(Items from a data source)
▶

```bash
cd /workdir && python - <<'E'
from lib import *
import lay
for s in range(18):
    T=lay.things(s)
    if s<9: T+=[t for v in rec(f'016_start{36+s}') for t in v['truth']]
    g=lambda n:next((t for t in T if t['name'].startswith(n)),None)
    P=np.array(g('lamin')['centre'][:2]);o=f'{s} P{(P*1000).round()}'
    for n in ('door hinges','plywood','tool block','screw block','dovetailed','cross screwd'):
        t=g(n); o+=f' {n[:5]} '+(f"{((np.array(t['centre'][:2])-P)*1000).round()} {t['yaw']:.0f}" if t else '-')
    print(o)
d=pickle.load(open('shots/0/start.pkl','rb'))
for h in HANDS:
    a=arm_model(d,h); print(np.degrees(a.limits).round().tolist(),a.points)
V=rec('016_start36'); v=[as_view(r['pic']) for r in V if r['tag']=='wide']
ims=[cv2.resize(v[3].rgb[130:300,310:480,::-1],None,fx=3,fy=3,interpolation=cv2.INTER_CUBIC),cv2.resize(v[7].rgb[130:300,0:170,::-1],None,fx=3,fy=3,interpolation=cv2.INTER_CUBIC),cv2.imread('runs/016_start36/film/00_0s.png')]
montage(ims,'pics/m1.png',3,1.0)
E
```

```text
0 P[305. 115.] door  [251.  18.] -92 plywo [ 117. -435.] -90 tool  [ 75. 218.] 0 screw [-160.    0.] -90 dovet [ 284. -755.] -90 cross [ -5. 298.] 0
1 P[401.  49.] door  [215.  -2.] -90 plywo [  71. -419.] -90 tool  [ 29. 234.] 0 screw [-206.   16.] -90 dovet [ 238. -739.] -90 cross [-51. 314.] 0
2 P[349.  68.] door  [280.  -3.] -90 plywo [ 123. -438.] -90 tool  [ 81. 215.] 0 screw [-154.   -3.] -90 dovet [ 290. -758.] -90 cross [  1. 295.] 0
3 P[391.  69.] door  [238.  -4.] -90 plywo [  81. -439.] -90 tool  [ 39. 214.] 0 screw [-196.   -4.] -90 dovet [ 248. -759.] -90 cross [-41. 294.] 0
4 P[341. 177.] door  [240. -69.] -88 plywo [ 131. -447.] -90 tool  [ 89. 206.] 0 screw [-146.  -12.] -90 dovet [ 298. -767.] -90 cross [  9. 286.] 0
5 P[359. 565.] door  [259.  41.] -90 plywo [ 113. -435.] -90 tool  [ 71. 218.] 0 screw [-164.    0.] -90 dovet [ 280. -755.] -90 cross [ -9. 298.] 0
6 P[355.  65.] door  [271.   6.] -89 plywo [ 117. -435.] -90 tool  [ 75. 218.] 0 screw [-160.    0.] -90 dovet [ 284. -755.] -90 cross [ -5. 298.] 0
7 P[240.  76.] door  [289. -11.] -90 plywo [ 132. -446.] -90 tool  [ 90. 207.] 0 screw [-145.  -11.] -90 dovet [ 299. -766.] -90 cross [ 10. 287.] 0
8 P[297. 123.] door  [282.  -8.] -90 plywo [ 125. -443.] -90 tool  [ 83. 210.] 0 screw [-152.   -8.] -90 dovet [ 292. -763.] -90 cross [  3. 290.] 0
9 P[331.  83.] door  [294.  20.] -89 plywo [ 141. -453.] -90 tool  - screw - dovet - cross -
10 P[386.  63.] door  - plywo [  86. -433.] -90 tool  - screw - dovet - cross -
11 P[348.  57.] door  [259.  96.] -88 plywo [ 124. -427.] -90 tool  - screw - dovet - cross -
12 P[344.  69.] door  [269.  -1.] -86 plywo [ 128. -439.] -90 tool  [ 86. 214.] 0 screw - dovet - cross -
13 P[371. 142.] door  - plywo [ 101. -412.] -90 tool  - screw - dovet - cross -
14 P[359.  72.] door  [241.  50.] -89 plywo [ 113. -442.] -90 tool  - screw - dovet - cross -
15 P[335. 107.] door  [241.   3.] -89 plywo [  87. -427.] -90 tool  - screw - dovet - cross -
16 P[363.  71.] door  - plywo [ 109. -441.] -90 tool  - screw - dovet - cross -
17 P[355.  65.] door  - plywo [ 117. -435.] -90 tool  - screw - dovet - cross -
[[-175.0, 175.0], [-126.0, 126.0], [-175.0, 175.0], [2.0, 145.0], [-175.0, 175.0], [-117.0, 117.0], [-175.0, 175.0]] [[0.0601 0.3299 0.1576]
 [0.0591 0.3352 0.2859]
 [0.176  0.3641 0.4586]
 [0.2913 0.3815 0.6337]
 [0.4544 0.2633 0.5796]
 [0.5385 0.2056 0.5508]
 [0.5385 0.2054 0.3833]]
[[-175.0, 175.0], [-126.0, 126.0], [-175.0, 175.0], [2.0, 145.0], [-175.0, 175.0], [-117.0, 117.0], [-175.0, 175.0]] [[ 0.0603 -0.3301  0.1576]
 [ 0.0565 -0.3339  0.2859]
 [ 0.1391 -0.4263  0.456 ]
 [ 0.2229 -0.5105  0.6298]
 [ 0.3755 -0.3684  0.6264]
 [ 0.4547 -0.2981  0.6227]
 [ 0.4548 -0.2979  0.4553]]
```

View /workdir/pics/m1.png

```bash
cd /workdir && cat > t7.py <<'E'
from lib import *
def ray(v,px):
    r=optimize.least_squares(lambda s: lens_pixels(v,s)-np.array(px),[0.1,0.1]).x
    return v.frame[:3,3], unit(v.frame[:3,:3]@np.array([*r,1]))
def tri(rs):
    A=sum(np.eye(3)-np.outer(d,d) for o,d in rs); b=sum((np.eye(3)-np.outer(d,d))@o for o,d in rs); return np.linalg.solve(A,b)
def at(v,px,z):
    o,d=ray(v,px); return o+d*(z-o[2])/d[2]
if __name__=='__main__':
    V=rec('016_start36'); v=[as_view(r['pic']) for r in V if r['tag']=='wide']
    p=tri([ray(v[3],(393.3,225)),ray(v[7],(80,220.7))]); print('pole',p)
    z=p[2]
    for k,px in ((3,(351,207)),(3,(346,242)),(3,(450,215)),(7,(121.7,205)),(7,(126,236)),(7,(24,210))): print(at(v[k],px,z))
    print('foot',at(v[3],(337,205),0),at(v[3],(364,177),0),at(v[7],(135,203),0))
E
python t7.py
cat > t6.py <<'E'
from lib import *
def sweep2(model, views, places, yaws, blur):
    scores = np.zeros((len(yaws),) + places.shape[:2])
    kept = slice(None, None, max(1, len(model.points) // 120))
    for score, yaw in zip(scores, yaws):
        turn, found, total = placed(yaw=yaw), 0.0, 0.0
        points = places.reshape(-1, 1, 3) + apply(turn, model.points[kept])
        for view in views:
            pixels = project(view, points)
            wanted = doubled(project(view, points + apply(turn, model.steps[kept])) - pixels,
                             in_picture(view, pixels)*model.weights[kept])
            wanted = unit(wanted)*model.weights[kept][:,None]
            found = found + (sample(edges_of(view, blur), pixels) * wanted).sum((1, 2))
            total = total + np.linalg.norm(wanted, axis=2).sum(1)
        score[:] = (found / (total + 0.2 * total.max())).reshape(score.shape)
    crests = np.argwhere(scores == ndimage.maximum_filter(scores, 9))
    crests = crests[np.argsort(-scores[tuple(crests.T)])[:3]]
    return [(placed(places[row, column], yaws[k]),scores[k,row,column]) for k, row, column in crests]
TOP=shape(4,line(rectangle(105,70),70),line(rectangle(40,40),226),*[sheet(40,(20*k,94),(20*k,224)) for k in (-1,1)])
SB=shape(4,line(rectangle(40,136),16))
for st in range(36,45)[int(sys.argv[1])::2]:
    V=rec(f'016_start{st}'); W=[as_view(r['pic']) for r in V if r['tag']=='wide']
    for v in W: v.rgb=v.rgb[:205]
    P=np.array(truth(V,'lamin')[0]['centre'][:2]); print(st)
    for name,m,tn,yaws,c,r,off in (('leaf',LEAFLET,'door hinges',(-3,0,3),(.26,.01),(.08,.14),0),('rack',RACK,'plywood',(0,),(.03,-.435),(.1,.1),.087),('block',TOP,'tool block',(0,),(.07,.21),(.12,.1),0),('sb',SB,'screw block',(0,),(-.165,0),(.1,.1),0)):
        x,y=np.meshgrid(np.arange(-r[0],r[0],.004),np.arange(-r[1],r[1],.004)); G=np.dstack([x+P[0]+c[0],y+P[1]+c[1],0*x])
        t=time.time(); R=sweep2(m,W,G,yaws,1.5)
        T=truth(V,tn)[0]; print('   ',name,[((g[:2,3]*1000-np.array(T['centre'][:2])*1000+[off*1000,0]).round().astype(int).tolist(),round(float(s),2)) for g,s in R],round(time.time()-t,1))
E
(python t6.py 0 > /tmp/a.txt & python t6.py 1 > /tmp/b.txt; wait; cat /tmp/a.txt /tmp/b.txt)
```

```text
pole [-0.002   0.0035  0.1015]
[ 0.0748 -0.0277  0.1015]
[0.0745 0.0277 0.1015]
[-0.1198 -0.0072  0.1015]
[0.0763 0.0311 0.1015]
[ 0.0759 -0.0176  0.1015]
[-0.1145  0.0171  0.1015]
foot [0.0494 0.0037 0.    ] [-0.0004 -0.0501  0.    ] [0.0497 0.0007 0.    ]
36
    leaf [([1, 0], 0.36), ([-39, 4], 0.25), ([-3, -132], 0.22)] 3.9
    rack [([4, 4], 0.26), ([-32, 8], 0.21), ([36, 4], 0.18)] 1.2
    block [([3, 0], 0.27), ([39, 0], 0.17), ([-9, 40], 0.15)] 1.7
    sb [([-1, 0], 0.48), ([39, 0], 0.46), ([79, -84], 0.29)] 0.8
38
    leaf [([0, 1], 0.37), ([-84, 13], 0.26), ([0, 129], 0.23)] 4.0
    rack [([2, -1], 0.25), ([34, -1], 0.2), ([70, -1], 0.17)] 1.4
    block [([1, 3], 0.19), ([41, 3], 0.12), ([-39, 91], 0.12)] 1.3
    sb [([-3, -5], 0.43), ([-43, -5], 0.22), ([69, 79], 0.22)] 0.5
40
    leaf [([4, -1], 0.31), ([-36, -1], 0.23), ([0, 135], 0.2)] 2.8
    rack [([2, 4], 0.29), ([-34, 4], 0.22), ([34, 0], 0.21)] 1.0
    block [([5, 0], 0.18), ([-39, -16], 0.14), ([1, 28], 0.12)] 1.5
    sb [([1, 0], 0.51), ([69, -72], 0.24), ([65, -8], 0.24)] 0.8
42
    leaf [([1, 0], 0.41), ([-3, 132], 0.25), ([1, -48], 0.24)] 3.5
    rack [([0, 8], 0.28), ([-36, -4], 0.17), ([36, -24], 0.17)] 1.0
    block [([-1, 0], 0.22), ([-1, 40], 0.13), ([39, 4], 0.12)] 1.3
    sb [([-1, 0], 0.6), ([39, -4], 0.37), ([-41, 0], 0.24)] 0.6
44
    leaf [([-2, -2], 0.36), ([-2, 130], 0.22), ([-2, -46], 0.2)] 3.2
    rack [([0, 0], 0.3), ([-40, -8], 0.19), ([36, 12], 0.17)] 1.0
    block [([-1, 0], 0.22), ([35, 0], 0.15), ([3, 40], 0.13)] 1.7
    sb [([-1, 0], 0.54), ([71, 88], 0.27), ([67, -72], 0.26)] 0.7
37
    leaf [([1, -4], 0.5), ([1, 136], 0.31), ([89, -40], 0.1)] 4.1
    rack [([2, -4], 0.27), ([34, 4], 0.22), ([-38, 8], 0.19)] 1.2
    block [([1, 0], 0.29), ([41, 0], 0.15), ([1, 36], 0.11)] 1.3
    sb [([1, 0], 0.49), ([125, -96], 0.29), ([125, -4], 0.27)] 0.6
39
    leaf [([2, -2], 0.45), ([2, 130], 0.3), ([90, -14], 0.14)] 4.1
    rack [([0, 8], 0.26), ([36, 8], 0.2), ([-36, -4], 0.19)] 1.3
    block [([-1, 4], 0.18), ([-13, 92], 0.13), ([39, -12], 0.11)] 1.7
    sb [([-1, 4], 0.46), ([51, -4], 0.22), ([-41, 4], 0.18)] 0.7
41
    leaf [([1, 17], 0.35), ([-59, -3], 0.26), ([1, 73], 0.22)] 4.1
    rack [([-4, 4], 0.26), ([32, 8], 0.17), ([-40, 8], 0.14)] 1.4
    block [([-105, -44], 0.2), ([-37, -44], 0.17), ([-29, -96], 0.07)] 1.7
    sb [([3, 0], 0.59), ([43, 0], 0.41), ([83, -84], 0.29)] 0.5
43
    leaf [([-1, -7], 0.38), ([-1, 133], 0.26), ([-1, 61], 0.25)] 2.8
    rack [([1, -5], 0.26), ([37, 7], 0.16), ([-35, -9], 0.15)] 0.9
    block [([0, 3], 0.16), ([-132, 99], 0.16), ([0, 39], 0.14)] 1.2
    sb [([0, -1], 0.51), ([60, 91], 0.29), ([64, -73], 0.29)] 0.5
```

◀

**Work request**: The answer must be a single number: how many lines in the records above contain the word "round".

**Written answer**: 4